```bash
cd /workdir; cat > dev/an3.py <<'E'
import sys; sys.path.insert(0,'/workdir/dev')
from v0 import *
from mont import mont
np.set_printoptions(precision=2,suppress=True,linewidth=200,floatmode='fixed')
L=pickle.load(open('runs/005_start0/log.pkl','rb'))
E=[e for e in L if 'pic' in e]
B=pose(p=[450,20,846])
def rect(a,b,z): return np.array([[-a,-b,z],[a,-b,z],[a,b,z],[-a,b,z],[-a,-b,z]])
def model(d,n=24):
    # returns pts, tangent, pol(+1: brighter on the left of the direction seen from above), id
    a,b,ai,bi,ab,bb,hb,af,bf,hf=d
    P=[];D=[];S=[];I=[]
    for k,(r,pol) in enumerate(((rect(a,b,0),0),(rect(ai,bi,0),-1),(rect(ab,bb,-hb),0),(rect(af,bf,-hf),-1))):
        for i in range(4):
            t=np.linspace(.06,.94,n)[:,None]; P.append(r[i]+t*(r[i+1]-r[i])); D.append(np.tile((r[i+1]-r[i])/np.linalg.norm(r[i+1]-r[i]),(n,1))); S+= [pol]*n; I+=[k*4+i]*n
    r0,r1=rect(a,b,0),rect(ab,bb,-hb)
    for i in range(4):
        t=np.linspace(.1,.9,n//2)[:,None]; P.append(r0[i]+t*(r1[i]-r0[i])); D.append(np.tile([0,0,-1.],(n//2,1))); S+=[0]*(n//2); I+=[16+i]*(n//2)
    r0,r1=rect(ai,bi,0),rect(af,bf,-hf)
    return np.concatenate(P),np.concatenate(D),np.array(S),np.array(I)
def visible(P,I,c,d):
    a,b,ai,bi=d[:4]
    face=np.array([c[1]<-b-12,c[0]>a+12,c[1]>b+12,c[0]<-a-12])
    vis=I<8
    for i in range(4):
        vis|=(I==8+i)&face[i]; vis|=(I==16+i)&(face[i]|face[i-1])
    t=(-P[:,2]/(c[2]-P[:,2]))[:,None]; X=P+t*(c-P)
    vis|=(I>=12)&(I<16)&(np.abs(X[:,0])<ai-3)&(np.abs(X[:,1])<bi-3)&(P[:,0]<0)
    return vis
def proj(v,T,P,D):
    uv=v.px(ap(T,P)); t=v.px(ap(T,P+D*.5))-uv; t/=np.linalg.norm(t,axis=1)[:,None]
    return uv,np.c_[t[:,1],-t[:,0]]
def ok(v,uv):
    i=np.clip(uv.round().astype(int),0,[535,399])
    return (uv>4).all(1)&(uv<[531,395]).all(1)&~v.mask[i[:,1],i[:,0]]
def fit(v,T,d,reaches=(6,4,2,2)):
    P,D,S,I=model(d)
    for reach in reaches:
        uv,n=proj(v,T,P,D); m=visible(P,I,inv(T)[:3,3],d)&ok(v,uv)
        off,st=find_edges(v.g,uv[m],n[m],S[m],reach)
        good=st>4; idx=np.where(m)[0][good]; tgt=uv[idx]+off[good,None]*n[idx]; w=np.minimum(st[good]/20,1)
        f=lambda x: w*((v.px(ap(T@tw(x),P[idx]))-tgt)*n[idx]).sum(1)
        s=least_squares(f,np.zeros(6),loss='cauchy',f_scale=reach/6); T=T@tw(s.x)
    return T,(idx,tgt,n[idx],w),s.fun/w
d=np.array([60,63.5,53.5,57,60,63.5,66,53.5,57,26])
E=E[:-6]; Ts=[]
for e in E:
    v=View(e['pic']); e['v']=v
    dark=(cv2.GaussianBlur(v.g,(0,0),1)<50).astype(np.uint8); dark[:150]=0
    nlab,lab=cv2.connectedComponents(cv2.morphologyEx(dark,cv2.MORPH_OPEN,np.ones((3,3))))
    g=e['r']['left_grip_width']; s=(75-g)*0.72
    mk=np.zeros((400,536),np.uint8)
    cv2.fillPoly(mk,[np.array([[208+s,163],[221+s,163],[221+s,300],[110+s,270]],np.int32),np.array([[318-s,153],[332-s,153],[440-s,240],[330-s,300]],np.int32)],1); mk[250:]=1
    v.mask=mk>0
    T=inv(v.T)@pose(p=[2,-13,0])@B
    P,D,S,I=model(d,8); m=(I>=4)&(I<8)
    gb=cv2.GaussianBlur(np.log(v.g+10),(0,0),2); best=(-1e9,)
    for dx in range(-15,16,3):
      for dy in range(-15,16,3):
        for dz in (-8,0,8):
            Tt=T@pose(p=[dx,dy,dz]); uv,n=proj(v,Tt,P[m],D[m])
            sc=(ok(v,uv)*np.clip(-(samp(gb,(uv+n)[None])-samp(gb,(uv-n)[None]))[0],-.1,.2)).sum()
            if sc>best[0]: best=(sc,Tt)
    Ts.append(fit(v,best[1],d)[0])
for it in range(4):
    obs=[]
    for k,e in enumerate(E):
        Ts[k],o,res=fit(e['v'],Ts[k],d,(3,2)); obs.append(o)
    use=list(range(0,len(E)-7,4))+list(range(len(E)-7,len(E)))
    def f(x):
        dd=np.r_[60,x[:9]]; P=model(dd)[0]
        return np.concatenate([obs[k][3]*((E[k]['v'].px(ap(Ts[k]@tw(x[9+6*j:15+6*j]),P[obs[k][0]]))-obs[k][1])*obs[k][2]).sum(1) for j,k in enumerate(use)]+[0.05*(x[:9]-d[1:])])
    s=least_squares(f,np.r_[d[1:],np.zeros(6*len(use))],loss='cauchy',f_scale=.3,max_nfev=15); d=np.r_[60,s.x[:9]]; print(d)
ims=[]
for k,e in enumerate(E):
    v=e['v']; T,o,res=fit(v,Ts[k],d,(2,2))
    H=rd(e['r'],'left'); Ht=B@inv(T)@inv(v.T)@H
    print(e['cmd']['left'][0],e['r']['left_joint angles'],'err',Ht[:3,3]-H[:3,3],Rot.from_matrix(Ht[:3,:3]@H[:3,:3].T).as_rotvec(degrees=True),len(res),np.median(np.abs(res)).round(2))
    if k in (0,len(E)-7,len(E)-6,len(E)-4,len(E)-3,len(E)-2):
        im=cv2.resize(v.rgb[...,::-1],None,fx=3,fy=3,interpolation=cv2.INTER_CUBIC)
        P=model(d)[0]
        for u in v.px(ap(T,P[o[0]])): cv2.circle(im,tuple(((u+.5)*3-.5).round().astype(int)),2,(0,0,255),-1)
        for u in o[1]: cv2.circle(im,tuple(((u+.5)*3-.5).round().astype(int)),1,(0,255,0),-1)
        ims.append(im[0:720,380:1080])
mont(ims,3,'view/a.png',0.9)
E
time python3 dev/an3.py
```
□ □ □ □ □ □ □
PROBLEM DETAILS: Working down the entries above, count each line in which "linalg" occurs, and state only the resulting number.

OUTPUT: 2